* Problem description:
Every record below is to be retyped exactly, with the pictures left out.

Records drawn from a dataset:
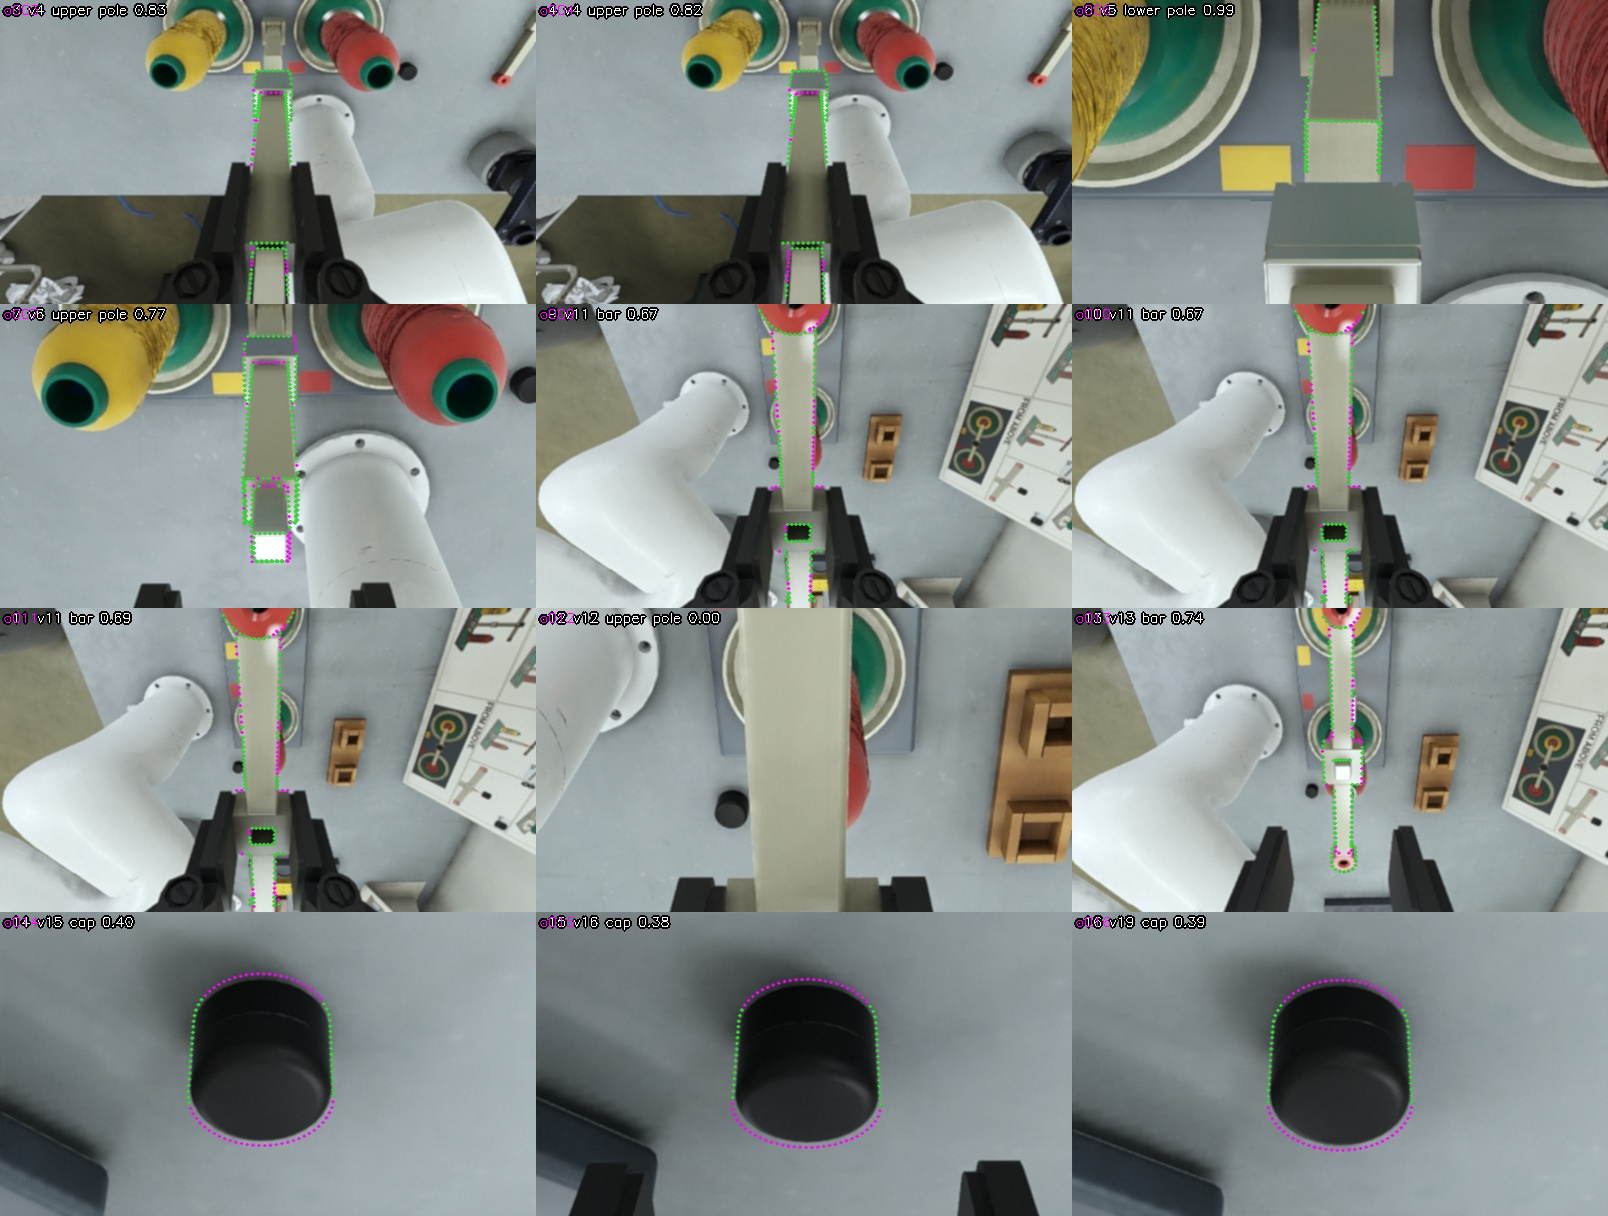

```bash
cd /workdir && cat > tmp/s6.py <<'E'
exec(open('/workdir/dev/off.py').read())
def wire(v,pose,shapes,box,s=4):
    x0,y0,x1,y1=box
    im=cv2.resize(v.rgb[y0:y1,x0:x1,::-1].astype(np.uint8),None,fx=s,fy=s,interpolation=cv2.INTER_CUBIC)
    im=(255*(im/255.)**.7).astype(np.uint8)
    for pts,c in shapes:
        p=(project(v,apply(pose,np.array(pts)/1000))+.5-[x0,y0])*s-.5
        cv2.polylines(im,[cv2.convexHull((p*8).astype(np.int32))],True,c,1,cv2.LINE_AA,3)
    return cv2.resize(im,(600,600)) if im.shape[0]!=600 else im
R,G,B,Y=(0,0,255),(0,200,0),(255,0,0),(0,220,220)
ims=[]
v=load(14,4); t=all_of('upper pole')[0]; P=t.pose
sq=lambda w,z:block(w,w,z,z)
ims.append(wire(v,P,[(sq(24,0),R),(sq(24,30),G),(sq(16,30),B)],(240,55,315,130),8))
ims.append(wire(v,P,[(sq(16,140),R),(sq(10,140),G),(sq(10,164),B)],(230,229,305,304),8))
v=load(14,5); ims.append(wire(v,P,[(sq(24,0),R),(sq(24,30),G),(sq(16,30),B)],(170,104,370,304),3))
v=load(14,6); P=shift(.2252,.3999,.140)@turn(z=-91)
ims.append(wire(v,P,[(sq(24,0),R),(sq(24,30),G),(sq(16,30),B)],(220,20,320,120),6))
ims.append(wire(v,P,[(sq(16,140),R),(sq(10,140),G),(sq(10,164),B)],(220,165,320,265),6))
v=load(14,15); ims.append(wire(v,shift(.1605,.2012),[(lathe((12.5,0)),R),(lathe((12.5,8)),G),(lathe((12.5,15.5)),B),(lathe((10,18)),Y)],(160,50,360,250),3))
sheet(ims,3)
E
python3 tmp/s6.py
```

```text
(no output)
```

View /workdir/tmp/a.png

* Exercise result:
```bash
cd /workdir && cat > tmp/s6.py <<'E'
exec(open('/workdir/dev/off.py').read())
def wire(v,pose,shapes,box,s=4):
    x0,y0,x1,y1=box
    im=cv2.resize(v.rgb[y0:y1,x0:x1,::-1].astype(np.uint8),None,fx=s,fy=s,interpolation=cv2.INTER_CUBIC)
    im=(255*(im/255.)**.7).astype(np.uint8)
    for pts,c in shapes:
        p=(project(v,apply(pose,np.array(pts)/1000))+.5-[x0,y0])*s-.5
        cv2.polylines(im,[cv2.convexHull((p*8).astype(np.int32))],True,c,1,cv2.LINE_AA,3)
    return cv2.resize(im,(600,600)) if im.shape[0]!=600 else im
R,G,B,Y=(0,0,255),(0,200,0),(255,0,0),(0,220,220)
ims=[]
v=load(14,4); t=all_of('upper pole')[0]; P=t.pose
sq=lambda w,z:block(w,w,z,z)
ims.append(wire(v,P,[(sq(24,0),R),(sq(24,30),G),(sq(16,30),B)],(240,55,315,130),8))
ims.append(wire(v,P,[(sq(16,140),R),(sq(10,140),G),(sq(10,164),B)],(230,229,305,304),8))
v=load(14,5); ims.append(wire(v,P,[(sq(24,0),R),(sq(24,30),G),(sq(16,30),B)],(170,104,370,304),3))
v=load(14,6); P=shift(.2252,.3999,.140)@turn(z=-91)
ims.append(wire(v,P,[(sq(24,0),R),(sq(24,30),G),(sq(16,30),B)],(220,20,320,120),6))
ims.append(wire(v,P,[(sq(16,140),R),(sq(10,140),G),(sq(10,164),B)],(220,165,320,265),6))
v=load(14,15); ims.append(wire(v,shift(.1605,.2012),[(lathe((12.5,0)),R),(lathe((12.5,8)),G),(lathe((12.5,15.5)),B),(lathe((10,18)),Y)],(160,50,360,250),3))
sheet(ims,3)
E
python3 tmp/s6.py
```

```text
(no output)
```

View /workdir/tmp/a.png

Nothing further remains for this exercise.